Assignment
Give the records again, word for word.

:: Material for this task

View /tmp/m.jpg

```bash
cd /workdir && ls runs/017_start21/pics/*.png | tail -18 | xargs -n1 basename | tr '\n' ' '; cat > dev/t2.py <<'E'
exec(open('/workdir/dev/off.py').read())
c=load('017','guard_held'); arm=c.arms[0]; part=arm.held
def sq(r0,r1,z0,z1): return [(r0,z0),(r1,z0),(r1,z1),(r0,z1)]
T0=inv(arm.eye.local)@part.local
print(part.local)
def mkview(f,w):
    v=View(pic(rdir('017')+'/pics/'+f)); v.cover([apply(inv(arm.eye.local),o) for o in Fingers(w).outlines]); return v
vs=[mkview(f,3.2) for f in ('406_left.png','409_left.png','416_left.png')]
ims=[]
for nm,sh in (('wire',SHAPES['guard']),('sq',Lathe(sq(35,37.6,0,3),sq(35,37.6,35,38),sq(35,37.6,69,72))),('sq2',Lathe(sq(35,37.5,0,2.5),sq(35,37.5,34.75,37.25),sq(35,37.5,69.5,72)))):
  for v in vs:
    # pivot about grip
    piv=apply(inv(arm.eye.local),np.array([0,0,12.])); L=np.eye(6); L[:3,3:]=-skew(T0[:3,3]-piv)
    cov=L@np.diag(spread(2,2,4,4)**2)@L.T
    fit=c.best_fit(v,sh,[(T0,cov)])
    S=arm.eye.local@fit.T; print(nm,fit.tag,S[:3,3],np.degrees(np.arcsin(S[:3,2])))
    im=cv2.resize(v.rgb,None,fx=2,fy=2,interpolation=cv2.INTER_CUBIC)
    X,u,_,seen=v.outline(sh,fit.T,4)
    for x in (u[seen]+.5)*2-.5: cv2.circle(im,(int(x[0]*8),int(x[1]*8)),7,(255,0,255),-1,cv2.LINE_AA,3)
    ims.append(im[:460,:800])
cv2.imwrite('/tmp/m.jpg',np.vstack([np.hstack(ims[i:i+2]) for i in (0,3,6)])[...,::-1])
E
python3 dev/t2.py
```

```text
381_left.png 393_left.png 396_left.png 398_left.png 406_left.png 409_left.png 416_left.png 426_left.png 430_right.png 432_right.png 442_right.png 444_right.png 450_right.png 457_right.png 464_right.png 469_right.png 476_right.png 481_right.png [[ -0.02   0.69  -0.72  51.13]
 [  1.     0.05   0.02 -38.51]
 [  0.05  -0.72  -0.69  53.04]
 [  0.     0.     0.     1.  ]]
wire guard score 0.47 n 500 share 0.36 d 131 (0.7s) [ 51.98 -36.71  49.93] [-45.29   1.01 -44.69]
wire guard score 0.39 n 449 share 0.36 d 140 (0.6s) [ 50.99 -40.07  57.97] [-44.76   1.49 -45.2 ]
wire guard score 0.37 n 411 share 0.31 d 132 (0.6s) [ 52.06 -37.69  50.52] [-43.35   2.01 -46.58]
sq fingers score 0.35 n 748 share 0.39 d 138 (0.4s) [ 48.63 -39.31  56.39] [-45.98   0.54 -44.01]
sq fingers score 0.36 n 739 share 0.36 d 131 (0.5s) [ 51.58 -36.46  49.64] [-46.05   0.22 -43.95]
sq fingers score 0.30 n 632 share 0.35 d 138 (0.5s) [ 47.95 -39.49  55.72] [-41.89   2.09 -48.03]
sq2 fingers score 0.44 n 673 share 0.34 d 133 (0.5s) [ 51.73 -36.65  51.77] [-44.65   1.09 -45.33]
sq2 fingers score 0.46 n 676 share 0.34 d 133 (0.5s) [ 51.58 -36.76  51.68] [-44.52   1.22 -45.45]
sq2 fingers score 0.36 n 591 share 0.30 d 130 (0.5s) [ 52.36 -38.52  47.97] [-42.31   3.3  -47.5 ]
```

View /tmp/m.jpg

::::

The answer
View /tmp/m.jpg

```bash
cd /workdir && ls runs/017_start21/pics/*.png | tail -18 | xargs -n1 basename | tr '\n' ' '; cat > dev/t2.py <<'E'
exec(open('/workdir/dev/off.py').read())
c=load('017','guard_held'); arm=c.arms[0]; part=arm.held
def sq(r0,r1,z0,z1): return [(r0,z0),(r1,z0),(r1,z1),(r0,z1)]
T0=inv(arm.eye.local)@part.local
print(part.local)
def mkview(f,w):
    v=View(pic(rdir('017')+'/pics/'+f)); v.cover([apply(inv(arm.eye.local),o) for o in Fingers(w).outlines]); return v
vs=[mkview(f,3.2) for f in ('406_left.png','409_left.png','416_left.png')]
ims=[]
for nm,sh in (('wire',SHAPES['guard']),('sq',Lathe(sq(35,37.6,0,3),sq(35,37.6,35,38),sq(35,37.6,69,72))),('sq2',Lathe(sq(35,37.5,0,2.5),sq(35,37.5,34.75,37.25),sq(35,37.5,69.5,72)))):
  for v in vs:
    # pivot about grip
    piv=apply(inv(arm.eye.local),np.array([0,0,12.])); L=np.eye(6); L[:3,3:]=-skew(T0[:3,3]-piv)
    cov=L@np.diag(spread(2,2,4,4)**2)@L.T
    fit=c.best_fit(v,sh,[(T0,cov)])
    S=arm.eye.local@fit.T; print(nm,fit.tag,S[:3,3],np.degrees(np.arcsin(S[:3,2])))
    im=cv2.resize(v.rgb,None,fx=2,fy=2,interpolation=cv2.INTER_CUBIC)
    X,u,_,seen=v.outline(sh,fit.T,4)
    for x in (u[seen]+.5)*2-.5: cv2.circle(im,(int(x[0]*8),int(x[1]*8)),7,(255,0,255),-1,cv2.LINE_AA,3)
    ims.append(im[:460,:800])
cv2.imwrite('/tmp/m.jpg',np.vstack([np.hstack(ims[i:i+2]) for i in (0,3,6)])[...,::-1])
E
python3 dev/t2.py
```

```text
381_left.png 393_left.png 396_left.png 398_left.png 406_left.png 409_left.png 416_left.png 426_left.png 430_right.png 432_right.png 442_right.png 444_right.png 450_right.png 457_right.png 464_right.png 469_right.png 476_right.png 481_right.png [[ -0.02   0.69  -0.72  51.13]
 [  1.     0.05   0.02 -38.51]
 [  0.05  -0.72  -0.69  53.04]
 [  0.     0.     0.     1.  ]]
wire guard score 0.47 n 500 share 0.36 d 131 (0.7s) [ 51.98 -36.71  49.93] [-45.29   1.01 -44.69]
wire guard score 0.39 n 449 share 0.36 d 140 (0.6s) [ 50.99 -40.07  57.97] [-44.76   1.49 -45.2 ]
wire guard score 0.37 n 411 share 0.31 d 132 (0.6s) [ 52.06 -37.69  50.52] [-43.35   2.01 -46.58]
sq fingers score 0.35 n 748 share 0.39 d 138 (0.4s) [ 48.63 -39.31  56.39] [-45.98   0.54 -44.01]
sq fingers score 0.36 n 739 share 0.36 d 131 (0.5s) [ 51.58 -36.46  49.64] [-46.05   0.22 -43.95]
sq fingers score 0.30 n 632 share 0.35 d 138 (0.5s) [ 47.95 -39.49  55.72] [-41.89   2.09 -48.03]
sq2 fingers score 0.44 n 673 share 0.34 d 133 (0.5s) [ 51.73 -36.65  51.77] [-44.65   1.09 -45.33]
sq2 fingers score 0.46 n 676 share 0.34 d 133 (0.5s) [ 51.58 -36.76  51.68] [-44.52   1.22 -45.45]
sq2 fingers score 0.36 n 591 share 0.30 d 130 (0.5s) [ 52.36 -38.52  47.97] [-42.31   3.3  -47.5 ]
```

View /tmp/m.jpg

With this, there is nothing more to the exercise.